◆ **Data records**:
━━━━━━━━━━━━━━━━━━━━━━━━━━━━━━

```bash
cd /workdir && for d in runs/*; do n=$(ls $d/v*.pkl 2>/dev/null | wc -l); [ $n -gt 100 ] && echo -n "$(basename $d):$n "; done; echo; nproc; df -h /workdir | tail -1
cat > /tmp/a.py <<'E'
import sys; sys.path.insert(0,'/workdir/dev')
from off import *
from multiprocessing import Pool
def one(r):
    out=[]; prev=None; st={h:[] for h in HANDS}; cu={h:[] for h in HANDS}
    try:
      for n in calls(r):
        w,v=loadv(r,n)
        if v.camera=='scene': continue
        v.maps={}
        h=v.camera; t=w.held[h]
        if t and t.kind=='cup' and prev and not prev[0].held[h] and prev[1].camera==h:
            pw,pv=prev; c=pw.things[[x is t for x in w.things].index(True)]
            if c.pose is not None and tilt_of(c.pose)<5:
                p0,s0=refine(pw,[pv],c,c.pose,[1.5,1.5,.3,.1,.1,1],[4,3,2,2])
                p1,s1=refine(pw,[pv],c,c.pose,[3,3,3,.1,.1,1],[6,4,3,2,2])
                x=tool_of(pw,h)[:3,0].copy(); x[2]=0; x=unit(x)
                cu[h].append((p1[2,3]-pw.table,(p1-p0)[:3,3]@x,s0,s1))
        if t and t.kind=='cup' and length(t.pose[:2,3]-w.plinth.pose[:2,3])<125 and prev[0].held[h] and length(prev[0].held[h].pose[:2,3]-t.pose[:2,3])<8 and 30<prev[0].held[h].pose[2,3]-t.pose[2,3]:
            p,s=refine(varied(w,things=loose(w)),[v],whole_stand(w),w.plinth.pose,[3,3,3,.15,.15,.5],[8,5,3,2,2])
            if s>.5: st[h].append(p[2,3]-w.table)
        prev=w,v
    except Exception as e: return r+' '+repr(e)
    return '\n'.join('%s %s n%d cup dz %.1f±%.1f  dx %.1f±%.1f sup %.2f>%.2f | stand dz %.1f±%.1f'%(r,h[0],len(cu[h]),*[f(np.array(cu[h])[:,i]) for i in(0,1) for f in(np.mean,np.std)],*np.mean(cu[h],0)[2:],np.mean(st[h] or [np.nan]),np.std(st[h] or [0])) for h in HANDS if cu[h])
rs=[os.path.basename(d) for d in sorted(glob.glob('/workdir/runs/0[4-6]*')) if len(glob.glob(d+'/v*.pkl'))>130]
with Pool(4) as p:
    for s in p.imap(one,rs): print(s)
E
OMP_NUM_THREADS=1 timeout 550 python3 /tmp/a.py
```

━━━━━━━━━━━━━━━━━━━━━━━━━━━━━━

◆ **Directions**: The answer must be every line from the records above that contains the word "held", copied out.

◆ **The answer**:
        h=v.camera; t=w.held[h]
        if t and t.kind=='cup' and prev and not prev[0].held[h] and prev[1].camera==h:
        if t and t.kind=='cup' and length(t.pose[:2,3]-w.plinth.pose[:2,3])<125 and prev[0].held[h] and length(prev[0].held[h].pose[:2,3]-t.pose[:2,3])<8 and 30<prev[0].held[h].pose[2,3]-t.pose[2,3]:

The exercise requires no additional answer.